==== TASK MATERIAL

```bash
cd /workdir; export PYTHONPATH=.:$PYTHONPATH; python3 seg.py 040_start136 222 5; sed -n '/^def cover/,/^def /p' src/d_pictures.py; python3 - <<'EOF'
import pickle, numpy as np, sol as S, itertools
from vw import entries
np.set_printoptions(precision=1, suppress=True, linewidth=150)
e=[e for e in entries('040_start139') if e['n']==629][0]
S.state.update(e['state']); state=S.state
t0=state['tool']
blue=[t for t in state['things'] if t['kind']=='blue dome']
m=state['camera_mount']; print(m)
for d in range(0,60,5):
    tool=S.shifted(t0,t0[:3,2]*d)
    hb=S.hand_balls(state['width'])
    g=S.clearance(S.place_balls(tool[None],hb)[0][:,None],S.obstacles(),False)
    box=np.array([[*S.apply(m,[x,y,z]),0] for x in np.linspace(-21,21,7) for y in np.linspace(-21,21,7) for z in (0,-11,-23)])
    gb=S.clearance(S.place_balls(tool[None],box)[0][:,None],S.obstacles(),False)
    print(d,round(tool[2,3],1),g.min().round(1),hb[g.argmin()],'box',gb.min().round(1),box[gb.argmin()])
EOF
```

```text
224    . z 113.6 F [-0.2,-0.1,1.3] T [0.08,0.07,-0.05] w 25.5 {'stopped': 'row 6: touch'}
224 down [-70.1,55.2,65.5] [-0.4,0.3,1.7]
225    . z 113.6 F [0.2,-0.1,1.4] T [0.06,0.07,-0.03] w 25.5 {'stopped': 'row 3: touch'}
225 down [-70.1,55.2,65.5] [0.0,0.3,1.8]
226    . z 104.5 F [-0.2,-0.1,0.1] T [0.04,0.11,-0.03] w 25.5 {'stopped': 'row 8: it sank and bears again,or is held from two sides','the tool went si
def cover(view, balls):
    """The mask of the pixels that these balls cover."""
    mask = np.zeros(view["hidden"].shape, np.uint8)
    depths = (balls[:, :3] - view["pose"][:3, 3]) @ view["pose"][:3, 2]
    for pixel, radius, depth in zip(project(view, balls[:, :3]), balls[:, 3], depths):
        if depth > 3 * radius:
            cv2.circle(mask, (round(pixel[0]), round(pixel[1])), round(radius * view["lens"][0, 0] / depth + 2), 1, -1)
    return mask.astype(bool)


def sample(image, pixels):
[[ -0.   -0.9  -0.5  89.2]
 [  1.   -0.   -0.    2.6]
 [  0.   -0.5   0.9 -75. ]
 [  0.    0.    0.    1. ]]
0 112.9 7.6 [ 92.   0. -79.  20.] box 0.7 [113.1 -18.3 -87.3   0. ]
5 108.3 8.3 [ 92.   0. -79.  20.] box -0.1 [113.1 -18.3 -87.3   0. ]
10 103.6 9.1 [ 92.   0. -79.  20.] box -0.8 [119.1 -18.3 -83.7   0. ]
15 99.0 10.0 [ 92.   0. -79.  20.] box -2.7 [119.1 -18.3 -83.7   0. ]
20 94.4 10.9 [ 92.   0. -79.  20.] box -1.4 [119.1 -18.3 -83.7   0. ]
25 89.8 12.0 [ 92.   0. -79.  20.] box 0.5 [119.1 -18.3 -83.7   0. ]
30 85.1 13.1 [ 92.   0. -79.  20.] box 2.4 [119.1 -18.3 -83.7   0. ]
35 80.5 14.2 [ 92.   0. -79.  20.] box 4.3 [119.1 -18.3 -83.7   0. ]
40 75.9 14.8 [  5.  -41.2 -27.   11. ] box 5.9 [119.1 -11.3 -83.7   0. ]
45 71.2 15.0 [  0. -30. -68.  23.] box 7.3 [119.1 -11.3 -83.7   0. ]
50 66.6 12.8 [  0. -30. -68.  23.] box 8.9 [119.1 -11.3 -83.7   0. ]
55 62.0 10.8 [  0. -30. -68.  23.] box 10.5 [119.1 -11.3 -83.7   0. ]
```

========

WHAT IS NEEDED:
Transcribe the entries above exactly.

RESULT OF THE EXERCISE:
```bash
cd /workdir; export PYTHONPATH=.:$PYTHONPATH; python3 seg.py 040_start136 222 5; sed -n '/^def cover/,/^def /p' src/d_pictures.py; python3 - <<'EOF'
import pickle, numpy as np, sol as S, itertools
from vw import entries
np.set_printoptions(precision=1, suppress=True, linewidth=150)
e=[e for e in entries('040_start139') if e['n']==629][0]
S.state.update(e['state']); state=S.state
t0=state['tool']
blue=[t for t in state['things'] if t['kind']=='blue dome']
m=state['camera_mount']; print(m)
for d in range(0,60,5):
    tool=S.shifted(t0,t0[:3,2]*d)
    hb=S.hand_balls(state['width'])
    g=S.clearance(S.place_balls(tool[None],hb)[0][:,None],S.obstacles(),False)
    box=np.array([[*S.apply(m,[x,y,z]),0] for x in np.linspace(-21,21,7) for y in np.linspace(-21,21,7) for z in (0,-11,-23)])
    gb=S.clearance(S.place_balls(tool[None],box)[0][:,None],S.obstacles(),False)
    print(d,round(tool[2,3],1),g.min().round(1),hb[g.argmin()],'box',gb.min().round(1),box[gb.argmin()])
EOF
```

```text
224    . z 113.6 F [-0.2,-0.1,1.3] T [0.08,0.07,-0.05] w 25.5 {'stopped': 'row 6: touch'}
224 down [-70.1,55.2,65.5] [-0.4,0.3,1.7]
225    . z 113.6 F [0.2,-0.1,1.4] T [0.06,0.07,-0.03] w 25.5 {'stopped': 'row 3: touch'}
225 down [-70.1,55.2,65.5] [0.0,0.3,1.8]
226    . z 104.5 F [-0.2,-0.1,0.1] T [0.04,0.11,-0.03] w 25.5 {'stopped': 'row 8: it sank and bears again,or is held from two sides','the tool went si
def cover(view, balls):
    """The mask of the pixels that these balls cover."""
    mask = np.zeros(view["hidden"].shape, np.uint8)
    depths = (balls[:, :3] - view["pose"][:3, 3]) @ view["pose"][:3, 2]
    for pixel, radius, depth in zip(project(view, balls[:, :3]), balls[:, 3], depths):
        if depth > 3 * radius:
            cv2.circle(mask, (round(pixel[0]), round(pixel[1])), round(radius * view["lens"][0, 0] / depth + 2), 1, -1)
    return mask.astype(bool)


def sample(image, pixels):
[[ -0.   -0.9  -0.5  89.2]
 [  1.   -0.   -0.    2.6]
 [  0.   -0.5   0.9 -75. ]
 [  0.    0.    0.    1. ]]
0 112.9 7.6 [ 92.   0. -79.  20.] box 0.7 [113.1 -18.3 -87.3   0. ]
5 108.3 8.3 [ 92.   0. -79.  20.] box -0.1 [113.1 -18.3 -87.3   0. ]
10 103.6 9.1 [ 92.   0. -79.  20.] box -0.8 [119.1 -18.3 -83.7   0. ]
15 99.0 10.0 [ 92.   0. -79.  20.] box -2.7 [119.1 -18.3 -83.7   0. ]
20 94.4 10.9 [ 92.   0. -79.  20.] box -1.4 [119.1 -18.3 -83.7   0. ]
25 89.8 12.0 [ 92.   0. -79.  20.] box 0.5 [119.1 -18.3 -83.7   0. ]
30 85.1 13.1 [ 92.   0. -79.  20.] box 2.4 [119.1 -18.3 -83.7   0. ]
35 80.5 14.2 [ 92.   0. -79.  20.] box 4.3 [119.1 -18.3 -83.7   0. ]
40 75.9 14.8 [  5.  -41.2 -27.   11. ] box 5.9 [119.1 -11.3 -83.7   0. ]
45 71.2 15.0 [  0. -30. -68.  23.] box 7.3 [119.1 -11.3 -83.7   0. ]
50 66.6 12.8 [  0. -30. -68.  23.] box 8.9 [119.1 -11.3 -83.7   0. ]
55 62.0 10.8 [  0. -30. -68.  23.] box 10.5 [119.1 -11.3 -83.7   0. ]
```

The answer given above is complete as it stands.